If you are self hosting, you are still paying in your time to set up, host and manage it.
And with FOSS, you are still the product. You are providing bug testing, there are no guarantees, and the idea is you contribute back by investigating bugs you find and submit them to the project.
So many paid products are buggy, get EOL with some small notice, or pad their bottom line selling user data.
At least with FOSS you have the option of picking up maintenance yourself if the corp drops that product. Support for mission critical infrastructure will only last as long as your support contract with closed software.
I disagree that the users are the product with FOSS is what I was getting at. Major contributions being done by individuals is a special case, with little regard for business continuity. There are obvious examples of people that do it, but the real value regardless of the quality of the individual contributors is the ability to fork your own if the contributions stop aligning with your business plan.

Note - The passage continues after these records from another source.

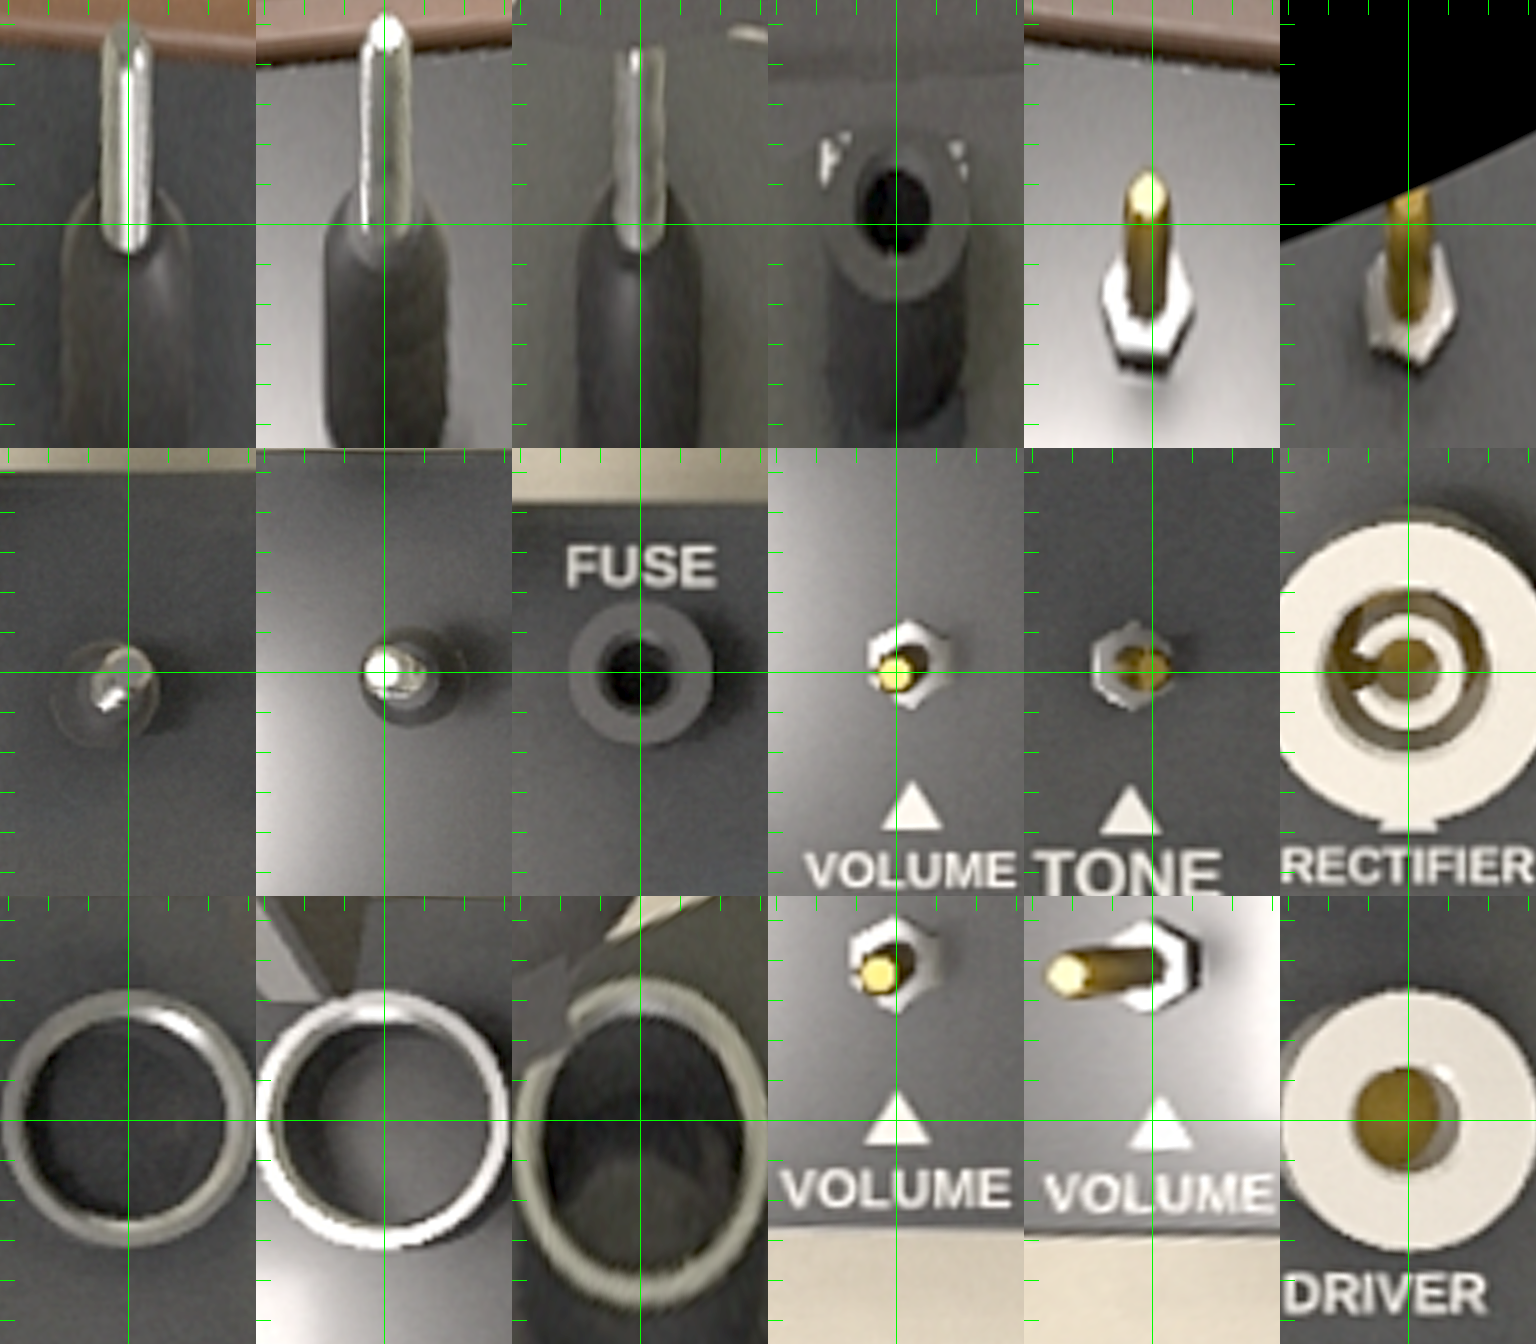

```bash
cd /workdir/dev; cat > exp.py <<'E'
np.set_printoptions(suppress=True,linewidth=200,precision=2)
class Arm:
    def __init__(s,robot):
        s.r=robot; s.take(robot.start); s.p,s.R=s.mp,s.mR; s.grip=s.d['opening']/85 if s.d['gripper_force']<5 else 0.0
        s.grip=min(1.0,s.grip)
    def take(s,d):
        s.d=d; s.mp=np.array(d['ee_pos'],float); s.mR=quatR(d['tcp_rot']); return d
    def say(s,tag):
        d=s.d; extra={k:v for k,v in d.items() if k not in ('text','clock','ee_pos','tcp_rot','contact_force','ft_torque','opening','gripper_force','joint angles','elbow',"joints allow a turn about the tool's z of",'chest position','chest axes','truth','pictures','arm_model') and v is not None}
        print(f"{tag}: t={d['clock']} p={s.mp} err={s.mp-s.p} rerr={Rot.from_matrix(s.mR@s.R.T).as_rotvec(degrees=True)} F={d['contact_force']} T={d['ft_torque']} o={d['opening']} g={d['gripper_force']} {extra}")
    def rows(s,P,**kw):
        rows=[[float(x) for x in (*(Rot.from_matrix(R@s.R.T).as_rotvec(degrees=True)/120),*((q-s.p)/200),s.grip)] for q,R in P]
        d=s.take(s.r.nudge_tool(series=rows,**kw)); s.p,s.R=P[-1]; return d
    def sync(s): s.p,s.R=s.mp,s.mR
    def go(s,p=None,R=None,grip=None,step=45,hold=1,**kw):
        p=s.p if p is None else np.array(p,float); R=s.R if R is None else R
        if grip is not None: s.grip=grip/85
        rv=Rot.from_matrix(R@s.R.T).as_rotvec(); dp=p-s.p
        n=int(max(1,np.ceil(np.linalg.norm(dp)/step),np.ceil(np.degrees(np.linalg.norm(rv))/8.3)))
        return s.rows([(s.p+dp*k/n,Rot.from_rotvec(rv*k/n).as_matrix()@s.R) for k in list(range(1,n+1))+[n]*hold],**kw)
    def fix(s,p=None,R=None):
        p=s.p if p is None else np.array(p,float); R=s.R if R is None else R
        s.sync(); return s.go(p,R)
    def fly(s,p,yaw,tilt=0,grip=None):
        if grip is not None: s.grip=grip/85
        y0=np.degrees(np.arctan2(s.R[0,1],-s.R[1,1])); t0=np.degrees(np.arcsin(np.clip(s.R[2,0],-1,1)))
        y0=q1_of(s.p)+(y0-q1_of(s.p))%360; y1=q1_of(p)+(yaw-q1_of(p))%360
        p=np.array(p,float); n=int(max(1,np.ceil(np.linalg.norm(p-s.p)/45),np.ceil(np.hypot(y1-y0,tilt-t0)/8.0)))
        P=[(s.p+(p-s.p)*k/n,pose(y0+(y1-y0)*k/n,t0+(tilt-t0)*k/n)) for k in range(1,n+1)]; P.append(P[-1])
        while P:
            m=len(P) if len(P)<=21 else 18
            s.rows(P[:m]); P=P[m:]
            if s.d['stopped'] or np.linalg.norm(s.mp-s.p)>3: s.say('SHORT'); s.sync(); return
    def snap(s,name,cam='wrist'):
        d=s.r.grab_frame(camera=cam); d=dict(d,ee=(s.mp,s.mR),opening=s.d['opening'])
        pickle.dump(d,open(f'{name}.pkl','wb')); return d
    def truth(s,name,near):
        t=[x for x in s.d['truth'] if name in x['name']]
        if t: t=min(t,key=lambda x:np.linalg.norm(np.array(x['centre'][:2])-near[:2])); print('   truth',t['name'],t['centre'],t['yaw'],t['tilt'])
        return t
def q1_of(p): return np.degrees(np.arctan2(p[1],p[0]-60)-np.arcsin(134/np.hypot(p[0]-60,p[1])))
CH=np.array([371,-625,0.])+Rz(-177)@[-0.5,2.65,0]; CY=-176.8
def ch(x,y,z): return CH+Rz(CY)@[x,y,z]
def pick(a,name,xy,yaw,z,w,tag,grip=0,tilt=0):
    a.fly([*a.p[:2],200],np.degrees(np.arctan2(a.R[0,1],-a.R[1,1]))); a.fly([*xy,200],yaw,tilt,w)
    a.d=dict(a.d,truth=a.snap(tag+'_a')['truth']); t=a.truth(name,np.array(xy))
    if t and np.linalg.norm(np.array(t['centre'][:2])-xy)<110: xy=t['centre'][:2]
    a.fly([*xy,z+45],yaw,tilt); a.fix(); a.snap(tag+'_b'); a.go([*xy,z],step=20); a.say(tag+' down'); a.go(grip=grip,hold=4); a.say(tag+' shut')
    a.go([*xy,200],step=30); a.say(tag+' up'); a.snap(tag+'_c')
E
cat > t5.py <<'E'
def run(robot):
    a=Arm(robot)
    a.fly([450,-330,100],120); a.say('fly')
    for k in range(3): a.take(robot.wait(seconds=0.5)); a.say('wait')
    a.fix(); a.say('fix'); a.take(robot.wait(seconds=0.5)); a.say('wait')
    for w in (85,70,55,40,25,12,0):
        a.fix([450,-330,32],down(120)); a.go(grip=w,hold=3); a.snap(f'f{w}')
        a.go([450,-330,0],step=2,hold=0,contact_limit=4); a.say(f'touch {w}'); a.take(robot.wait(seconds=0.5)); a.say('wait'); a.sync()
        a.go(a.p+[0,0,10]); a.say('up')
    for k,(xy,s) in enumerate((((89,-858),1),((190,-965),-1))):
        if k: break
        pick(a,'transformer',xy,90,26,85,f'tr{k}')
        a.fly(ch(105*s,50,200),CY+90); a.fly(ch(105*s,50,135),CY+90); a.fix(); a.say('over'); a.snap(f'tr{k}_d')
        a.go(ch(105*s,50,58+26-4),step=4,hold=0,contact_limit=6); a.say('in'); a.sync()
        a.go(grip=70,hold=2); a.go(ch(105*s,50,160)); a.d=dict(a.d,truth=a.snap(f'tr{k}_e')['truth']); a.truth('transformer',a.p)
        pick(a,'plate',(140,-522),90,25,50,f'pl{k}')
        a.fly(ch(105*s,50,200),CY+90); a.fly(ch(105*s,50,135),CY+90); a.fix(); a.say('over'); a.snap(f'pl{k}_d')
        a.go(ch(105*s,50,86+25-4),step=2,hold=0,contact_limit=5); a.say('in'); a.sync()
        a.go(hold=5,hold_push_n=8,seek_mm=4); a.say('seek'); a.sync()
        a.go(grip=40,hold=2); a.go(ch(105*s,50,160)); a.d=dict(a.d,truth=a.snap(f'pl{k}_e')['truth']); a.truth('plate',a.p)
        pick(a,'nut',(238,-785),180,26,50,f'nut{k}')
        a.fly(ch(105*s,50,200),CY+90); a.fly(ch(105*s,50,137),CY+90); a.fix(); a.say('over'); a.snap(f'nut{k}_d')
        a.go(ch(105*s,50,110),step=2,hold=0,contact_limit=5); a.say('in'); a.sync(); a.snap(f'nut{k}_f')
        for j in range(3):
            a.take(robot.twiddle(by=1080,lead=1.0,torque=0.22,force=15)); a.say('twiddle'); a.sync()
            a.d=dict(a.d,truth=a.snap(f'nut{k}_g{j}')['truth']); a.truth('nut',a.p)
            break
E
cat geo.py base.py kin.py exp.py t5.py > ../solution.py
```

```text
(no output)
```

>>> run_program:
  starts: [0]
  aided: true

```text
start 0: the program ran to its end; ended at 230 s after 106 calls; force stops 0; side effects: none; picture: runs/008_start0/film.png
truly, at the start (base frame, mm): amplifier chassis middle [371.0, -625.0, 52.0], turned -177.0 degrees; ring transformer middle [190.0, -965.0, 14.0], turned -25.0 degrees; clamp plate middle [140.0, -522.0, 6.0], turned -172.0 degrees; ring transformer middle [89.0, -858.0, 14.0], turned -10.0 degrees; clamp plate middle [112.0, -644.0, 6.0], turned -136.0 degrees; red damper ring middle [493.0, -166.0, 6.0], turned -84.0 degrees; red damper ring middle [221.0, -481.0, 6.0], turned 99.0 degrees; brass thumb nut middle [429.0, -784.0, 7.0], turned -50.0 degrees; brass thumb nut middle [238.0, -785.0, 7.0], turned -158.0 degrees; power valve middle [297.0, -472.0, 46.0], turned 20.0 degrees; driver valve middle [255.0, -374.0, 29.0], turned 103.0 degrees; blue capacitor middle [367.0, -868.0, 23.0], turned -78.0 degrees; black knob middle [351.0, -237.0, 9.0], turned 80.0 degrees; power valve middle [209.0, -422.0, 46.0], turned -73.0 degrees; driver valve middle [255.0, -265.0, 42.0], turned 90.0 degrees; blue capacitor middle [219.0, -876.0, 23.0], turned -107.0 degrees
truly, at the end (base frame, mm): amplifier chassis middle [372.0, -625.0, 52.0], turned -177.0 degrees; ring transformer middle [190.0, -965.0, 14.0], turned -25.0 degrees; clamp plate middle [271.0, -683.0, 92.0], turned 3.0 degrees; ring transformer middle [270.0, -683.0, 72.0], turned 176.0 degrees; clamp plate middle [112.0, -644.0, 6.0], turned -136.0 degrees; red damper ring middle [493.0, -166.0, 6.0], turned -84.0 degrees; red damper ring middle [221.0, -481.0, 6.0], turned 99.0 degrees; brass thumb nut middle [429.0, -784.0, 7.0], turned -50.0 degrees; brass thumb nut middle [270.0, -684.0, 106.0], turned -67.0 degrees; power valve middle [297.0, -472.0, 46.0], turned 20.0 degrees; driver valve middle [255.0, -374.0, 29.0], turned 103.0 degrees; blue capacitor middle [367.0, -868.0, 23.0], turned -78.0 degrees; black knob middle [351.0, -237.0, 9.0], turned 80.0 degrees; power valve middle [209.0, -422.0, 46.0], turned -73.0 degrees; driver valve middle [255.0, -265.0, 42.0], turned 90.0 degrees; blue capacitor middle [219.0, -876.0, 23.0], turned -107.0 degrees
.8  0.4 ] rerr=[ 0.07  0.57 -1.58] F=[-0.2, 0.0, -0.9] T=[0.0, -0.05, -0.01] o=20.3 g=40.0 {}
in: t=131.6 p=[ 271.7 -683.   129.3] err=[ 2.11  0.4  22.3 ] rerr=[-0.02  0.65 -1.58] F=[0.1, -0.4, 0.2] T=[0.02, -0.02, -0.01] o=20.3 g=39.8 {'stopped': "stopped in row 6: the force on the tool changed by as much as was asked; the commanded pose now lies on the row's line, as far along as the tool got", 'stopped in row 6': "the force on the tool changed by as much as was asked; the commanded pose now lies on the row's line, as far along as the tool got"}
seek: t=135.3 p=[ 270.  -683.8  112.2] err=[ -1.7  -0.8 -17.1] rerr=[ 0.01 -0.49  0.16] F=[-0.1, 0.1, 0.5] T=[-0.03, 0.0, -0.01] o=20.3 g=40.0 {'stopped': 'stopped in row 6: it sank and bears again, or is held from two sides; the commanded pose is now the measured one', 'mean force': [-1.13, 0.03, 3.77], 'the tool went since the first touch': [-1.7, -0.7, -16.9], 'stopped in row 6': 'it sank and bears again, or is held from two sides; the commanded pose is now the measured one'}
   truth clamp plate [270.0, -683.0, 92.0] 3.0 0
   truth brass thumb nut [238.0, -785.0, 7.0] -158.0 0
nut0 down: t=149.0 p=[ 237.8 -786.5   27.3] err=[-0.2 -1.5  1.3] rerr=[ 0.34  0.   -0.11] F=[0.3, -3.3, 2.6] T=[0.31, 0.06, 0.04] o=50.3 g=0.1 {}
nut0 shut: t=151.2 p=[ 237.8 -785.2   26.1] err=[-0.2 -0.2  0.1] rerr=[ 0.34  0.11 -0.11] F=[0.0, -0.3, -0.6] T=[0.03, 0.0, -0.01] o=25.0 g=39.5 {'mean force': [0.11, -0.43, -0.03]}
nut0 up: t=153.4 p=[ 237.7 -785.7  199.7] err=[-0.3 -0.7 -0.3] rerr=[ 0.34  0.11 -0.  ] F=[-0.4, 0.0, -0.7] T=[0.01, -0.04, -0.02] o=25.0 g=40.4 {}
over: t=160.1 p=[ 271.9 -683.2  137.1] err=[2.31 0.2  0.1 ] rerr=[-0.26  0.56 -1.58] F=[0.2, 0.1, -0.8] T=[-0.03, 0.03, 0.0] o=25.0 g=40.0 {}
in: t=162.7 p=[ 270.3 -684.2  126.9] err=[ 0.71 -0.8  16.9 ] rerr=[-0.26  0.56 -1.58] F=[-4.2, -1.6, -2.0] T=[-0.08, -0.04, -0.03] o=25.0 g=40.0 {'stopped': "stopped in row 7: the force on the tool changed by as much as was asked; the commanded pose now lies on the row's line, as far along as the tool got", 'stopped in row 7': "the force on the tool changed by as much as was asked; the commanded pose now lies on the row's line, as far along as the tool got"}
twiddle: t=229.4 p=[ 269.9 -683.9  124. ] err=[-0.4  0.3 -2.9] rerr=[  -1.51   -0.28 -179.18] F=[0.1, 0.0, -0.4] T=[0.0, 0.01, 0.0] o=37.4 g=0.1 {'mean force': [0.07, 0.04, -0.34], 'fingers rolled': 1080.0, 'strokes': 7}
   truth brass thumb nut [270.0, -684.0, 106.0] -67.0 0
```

That ability to bring the software in house is a guarantee.
I was wondering what people were talking about! Thank you!
I too, have never seen these before in my life, and I also don’t like tabs. I turn them off for everyone I can, too. I had no idea I was also turning off these ads. Nice.
Yes they’ve always been a thing in the promotions/else tabs, anyone who says they aren’t around simply hasn’t clicked those tabs or registered they existed (in fairness, everything in that tab is generally an ad)
That’s not how that works. Products that big don’t have features (or “features”) rolled out universally. They do things per county, per demographic, or to random groups first, to have data on how it affects usage.
Only if they’re happy with the results (or management overrides the rational decision process) they’ll introduce things globally.